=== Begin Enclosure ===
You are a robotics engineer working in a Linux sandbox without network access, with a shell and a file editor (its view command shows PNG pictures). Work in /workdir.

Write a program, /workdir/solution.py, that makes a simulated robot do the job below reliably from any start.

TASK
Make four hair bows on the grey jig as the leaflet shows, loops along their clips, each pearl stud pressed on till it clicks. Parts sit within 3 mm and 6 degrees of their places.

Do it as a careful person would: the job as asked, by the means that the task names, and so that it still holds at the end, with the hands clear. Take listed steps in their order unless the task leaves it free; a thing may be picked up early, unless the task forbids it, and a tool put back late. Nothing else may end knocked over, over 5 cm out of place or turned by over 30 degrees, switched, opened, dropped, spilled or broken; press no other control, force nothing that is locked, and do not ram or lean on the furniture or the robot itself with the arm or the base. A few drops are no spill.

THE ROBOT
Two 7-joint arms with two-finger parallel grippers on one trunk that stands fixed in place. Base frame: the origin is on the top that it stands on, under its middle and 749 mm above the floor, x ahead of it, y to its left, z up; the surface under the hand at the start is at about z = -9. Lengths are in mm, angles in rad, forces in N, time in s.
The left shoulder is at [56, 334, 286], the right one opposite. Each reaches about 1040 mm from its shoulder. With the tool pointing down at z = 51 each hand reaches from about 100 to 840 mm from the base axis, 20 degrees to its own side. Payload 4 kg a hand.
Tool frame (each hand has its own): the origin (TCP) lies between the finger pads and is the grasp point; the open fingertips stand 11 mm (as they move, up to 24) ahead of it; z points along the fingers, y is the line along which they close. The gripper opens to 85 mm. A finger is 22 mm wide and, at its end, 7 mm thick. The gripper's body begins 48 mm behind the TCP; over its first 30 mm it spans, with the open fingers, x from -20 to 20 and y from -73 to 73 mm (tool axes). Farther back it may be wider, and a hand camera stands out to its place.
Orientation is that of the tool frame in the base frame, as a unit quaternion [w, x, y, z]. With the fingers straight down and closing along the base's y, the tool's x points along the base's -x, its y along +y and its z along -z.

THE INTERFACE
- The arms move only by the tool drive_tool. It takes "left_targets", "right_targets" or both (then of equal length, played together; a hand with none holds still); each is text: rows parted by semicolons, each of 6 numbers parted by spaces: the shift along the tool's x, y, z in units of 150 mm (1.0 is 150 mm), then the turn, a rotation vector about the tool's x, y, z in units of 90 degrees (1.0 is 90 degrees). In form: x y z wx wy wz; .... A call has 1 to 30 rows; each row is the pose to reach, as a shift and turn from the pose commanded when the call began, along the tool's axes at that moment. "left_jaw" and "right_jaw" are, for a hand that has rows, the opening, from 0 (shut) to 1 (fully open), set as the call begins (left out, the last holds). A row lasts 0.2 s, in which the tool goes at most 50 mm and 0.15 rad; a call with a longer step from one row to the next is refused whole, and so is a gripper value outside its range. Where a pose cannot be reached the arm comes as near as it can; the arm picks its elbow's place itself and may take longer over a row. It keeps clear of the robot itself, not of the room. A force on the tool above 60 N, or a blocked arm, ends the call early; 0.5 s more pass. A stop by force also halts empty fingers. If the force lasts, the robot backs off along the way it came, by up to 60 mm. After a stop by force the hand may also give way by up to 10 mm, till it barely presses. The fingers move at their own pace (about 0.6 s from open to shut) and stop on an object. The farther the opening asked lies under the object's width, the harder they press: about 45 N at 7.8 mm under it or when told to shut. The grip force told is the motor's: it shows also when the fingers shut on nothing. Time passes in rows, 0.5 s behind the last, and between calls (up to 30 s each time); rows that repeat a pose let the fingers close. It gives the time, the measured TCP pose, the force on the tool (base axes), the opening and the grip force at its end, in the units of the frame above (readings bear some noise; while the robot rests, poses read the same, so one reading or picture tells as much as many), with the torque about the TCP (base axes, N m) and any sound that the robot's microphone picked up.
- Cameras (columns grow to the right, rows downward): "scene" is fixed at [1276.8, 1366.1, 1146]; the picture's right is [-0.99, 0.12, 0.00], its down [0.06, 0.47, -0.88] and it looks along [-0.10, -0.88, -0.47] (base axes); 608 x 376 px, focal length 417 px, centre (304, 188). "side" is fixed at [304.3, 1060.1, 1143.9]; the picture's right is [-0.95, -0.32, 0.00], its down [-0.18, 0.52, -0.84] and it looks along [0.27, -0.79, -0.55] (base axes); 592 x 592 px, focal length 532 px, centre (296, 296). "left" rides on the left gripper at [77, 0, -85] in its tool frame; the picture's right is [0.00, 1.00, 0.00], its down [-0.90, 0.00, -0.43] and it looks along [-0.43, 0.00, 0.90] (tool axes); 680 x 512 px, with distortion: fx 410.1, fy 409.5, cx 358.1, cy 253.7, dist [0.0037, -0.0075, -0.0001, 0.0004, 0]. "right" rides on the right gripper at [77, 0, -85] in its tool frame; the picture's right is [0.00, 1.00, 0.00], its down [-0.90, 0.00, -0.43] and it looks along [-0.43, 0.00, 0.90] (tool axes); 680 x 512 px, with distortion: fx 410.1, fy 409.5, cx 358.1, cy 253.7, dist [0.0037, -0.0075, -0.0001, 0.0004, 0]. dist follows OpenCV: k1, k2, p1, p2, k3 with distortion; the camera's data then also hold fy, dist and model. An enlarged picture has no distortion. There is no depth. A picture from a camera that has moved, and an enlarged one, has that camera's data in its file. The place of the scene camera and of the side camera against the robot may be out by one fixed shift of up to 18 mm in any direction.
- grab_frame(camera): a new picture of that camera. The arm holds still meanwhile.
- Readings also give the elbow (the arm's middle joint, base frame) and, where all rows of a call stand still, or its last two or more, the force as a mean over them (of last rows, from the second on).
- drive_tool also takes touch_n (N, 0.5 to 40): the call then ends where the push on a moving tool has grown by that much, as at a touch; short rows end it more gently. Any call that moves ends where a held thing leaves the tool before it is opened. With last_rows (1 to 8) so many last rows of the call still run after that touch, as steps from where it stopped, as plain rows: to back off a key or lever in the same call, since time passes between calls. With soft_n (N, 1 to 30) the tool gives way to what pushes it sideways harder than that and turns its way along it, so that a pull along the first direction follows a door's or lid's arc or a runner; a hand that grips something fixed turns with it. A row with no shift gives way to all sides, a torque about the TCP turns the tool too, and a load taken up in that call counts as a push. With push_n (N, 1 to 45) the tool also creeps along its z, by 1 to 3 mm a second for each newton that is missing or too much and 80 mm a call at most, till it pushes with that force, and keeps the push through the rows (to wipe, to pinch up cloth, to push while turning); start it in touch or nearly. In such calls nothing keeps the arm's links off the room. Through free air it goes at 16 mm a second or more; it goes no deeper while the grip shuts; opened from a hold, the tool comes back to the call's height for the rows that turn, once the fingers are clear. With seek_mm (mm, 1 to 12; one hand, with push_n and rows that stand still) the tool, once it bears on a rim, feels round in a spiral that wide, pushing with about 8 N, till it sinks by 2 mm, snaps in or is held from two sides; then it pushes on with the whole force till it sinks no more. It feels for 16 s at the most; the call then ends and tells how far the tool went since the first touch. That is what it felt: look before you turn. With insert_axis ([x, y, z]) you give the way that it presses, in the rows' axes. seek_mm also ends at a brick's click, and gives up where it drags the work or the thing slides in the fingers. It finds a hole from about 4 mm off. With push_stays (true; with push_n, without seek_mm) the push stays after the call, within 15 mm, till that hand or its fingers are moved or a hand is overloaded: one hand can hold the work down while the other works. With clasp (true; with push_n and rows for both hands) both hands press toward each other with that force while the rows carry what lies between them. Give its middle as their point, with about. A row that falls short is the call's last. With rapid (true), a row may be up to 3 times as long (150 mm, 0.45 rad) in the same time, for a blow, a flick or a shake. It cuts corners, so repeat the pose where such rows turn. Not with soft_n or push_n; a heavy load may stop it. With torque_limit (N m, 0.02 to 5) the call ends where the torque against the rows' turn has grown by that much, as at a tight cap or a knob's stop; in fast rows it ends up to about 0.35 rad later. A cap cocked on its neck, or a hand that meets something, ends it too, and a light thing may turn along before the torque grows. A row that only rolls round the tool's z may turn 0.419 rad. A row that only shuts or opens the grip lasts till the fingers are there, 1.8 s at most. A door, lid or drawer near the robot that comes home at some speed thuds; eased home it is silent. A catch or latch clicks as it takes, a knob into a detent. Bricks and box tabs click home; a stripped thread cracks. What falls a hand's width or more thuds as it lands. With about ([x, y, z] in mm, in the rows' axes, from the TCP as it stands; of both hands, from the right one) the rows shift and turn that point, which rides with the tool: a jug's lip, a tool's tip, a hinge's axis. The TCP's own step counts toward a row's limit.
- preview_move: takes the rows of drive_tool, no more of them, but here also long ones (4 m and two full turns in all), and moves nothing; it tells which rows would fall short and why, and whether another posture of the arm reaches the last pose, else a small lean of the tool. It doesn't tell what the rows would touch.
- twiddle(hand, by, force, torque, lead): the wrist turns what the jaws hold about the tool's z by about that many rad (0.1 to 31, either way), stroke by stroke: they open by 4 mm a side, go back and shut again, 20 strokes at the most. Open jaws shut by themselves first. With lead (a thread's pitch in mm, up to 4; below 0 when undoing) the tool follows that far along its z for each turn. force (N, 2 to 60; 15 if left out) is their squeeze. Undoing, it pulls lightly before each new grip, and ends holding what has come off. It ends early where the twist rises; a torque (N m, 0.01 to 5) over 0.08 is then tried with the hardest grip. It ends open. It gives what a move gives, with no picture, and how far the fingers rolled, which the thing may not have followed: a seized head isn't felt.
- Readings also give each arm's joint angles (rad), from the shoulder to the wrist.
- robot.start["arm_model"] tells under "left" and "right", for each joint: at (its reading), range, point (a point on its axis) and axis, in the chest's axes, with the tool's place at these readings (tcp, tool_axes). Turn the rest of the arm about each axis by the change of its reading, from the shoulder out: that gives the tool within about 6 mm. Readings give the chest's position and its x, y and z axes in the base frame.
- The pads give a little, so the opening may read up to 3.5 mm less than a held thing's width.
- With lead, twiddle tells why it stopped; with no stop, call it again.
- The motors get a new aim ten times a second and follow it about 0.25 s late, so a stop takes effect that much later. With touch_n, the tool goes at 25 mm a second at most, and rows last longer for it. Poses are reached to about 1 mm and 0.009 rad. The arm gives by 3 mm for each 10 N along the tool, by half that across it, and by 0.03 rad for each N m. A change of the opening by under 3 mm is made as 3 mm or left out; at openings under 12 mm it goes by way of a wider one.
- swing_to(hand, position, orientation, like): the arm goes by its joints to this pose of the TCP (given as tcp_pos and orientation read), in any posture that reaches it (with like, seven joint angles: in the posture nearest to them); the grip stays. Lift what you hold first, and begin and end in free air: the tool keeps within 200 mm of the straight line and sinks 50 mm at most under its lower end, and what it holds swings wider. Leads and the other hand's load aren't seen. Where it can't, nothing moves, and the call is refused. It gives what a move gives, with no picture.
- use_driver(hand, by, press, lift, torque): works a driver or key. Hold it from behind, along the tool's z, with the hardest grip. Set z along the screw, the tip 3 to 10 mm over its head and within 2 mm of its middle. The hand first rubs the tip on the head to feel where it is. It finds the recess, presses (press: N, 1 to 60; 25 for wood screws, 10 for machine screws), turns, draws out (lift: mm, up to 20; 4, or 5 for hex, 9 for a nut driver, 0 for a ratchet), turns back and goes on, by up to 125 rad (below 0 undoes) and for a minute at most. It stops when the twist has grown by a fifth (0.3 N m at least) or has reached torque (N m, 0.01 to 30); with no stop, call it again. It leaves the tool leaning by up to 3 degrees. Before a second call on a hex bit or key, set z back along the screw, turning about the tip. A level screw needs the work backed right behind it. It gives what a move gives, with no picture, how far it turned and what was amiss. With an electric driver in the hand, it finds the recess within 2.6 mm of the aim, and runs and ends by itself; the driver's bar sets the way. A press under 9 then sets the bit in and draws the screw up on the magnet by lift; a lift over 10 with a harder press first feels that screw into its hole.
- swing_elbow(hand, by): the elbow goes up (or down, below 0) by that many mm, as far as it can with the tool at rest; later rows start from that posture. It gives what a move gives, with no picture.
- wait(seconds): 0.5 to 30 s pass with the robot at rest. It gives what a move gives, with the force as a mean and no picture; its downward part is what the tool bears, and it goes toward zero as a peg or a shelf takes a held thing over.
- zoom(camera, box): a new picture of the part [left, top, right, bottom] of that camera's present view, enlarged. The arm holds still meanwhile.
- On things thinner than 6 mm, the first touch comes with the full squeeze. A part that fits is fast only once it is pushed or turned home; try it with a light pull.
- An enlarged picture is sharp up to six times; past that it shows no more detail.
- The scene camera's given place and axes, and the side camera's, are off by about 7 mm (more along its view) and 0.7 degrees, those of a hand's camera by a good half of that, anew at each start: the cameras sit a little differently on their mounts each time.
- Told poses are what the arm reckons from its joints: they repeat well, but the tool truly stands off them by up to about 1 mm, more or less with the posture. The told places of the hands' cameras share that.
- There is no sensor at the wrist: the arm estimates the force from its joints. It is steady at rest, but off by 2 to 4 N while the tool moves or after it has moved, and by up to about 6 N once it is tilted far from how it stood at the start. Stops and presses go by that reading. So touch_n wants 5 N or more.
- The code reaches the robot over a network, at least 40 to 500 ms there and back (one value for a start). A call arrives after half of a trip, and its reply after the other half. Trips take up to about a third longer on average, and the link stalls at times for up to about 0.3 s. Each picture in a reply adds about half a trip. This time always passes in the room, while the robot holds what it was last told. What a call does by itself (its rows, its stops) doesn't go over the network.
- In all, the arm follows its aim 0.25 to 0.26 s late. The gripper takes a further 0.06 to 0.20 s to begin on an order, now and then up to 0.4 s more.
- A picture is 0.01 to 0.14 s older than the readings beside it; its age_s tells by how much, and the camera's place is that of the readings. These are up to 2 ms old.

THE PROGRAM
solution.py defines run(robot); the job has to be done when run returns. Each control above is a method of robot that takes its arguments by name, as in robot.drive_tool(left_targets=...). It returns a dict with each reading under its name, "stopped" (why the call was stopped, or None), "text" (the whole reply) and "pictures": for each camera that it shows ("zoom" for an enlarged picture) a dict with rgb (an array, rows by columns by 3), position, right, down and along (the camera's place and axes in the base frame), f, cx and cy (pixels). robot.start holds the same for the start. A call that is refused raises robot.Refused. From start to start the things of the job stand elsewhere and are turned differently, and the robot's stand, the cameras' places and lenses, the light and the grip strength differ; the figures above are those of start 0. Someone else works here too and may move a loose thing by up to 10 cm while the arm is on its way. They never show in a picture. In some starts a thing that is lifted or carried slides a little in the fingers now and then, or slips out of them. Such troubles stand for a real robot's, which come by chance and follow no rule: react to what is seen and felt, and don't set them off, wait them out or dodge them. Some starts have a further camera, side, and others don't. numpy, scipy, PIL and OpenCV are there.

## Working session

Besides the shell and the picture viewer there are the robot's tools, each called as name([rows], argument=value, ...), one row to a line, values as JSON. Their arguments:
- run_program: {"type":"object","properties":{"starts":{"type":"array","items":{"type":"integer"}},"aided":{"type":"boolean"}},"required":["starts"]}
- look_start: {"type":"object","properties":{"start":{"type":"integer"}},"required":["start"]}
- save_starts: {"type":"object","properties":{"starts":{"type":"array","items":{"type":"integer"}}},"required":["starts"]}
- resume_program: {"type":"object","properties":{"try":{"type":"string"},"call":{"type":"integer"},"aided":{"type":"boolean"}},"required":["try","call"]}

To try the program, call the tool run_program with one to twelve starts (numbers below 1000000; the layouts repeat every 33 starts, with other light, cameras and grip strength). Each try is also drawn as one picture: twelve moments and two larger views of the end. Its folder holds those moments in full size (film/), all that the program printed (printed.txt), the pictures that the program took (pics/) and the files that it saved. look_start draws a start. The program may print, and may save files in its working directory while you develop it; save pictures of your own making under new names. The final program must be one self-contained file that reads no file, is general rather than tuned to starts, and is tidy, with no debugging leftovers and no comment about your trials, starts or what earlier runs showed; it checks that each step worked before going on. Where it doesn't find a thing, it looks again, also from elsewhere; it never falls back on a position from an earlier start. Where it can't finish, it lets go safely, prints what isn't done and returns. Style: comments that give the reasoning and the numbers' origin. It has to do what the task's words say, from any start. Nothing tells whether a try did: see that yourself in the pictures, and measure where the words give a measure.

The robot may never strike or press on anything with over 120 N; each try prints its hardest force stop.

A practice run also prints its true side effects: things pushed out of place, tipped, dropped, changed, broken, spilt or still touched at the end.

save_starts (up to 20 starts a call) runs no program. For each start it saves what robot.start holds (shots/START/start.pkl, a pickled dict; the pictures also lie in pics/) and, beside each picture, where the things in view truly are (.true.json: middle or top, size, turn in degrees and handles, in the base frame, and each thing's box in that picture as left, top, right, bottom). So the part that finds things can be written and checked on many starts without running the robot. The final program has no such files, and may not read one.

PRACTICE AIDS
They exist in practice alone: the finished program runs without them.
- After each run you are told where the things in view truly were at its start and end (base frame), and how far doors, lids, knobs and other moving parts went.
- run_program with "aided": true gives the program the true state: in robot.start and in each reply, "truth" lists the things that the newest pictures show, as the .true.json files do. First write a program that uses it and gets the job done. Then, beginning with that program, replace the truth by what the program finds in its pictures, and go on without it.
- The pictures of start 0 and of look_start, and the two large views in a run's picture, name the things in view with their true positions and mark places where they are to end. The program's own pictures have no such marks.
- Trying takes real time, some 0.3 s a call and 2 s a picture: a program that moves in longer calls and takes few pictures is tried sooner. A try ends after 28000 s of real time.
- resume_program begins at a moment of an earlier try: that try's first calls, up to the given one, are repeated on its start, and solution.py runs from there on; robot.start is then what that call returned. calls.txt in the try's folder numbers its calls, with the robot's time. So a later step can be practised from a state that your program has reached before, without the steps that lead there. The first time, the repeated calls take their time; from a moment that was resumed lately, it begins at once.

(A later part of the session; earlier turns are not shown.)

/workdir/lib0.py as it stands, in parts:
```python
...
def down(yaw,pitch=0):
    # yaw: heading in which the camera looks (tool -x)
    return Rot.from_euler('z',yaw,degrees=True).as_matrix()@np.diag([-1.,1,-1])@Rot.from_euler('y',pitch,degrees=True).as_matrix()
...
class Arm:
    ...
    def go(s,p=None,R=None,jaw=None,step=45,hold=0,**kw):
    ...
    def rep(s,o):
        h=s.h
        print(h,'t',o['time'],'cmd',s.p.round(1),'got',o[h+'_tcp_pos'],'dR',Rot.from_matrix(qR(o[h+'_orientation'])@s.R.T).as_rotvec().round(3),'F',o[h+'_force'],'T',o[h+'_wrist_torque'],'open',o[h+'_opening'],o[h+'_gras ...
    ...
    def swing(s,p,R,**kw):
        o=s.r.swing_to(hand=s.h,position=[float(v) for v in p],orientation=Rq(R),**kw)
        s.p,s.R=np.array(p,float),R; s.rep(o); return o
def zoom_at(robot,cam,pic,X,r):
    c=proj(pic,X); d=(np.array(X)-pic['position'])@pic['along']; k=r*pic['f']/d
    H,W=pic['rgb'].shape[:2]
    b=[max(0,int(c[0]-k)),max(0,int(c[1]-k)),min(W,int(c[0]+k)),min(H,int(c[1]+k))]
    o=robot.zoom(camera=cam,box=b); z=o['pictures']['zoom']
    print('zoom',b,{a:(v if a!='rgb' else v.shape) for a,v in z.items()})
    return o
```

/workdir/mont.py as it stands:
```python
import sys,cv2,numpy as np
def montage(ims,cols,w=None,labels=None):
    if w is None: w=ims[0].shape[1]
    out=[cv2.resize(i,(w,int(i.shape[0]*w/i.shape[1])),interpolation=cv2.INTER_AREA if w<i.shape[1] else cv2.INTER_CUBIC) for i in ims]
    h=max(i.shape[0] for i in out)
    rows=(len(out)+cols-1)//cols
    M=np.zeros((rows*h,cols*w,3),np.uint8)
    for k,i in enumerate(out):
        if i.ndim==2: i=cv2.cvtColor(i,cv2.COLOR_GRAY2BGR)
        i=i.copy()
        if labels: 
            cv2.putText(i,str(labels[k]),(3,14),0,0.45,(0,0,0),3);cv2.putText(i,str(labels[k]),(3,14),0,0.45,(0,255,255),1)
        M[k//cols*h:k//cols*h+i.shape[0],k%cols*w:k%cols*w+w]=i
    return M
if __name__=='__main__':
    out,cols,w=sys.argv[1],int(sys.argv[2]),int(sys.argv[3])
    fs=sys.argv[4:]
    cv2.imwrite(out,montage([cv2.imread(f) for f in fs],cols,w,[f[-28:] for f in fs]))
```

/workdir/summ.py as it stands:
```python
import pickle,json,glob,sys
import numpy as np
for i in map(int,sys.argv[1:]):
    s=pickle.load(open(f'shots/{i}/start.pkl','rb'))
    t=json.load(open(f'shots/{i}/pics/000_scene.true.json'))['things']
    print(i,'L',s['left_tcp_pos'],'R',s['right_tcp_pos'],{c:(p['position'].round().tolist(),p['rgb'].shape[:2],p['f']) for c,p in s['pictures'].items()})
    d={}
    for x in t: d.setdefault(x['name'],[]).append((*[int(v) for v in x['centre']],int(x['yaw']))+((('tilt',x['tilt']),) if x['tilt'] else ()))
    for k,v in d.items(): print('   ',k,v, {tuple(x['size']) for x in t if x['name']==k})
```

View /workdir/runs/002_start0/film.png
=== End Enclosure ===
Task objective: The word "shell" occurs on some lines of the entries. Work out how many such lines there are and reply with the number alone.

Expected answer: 2